We show: the Floer homology over the Novikov ring of (nonexact!) rational Lagrangians in an (nonexact!) integral symplectic manifold can be computed in terms of exact Lagrangians in an exact filling of the prequantization bundle. As a consequence, we give a Fukaya-sheaf correspondence for rational (nonexact!) Lagrangians in Weinstein manifolds, as conjectured by Ike and the first-named author. We also show that bounding cochains for immersed rational Lagrangians transform naturally under Legendrian isotopy, as conjectured by Akaho and Joyce.
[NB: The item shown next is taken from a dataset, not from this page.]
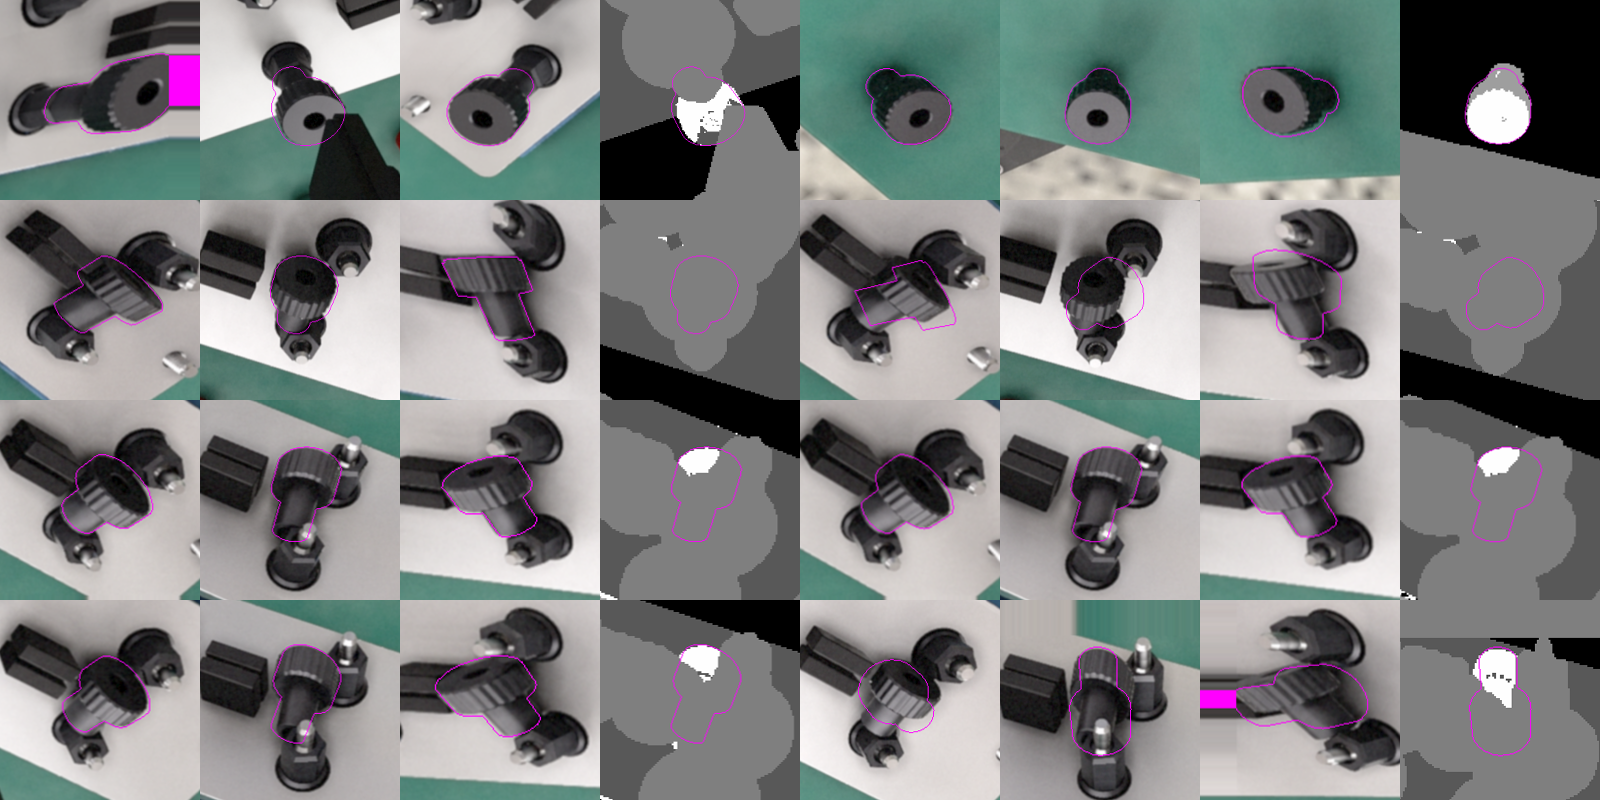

As an illustration, we show that quantum cohomology of the complex projective line – which requires the counting of one holomorphic sphere – can be recovered from purely sheaf-theoretic calculations.

💡 Research Summary

The paper develops a novel bridge between Lagrangian Floer theory for non‑exact (rational) Lagrangians in an integral symplectic manifold B and exact Lagrangian Floer theory in the filling W of its prequantization bundle V→B. The authors work under monotonicity assumptions on B (minimal Chern number ≠ 1) and exploit the contact geometry of the prequantization bundle to translate Floer data into the language of Chekanov–Eliashberg differential graded algebras (DGAs) associated to Legendrian lifts Λ⊂V.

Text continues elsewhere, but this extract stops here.